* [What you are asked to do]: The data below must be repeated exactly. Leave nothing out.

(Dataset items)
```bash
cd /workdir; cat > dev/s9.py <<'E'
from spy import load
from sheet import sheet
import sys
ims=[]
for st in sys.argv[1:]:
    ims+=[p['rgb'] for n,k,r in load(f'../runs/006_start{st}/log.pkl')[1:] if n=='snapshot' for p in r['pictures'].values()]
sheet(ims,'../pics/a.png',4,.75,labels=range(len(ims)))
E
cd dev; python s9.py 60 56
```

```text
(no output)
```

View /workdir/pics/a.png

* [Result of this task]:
```bash
cd /workdir; cat > dev/s9.py <<'E'
from spy import load
from sheet import sheet
import sys
ims=[]
for st in sys.argv[1:]:
    ims+=[p['rgb'] for n,k,r in load(f'../runs/006_start{st}/log.pkl')[1:] if n=='snapshot' for p in r['pictures'].values()]
sheet(ims,'../pics/a.png',4,.75,labels=range(len(ims)))
E
cd dev; python s9.py 60 56
```

```text
(no output)
```

View /workdir/pics/a.png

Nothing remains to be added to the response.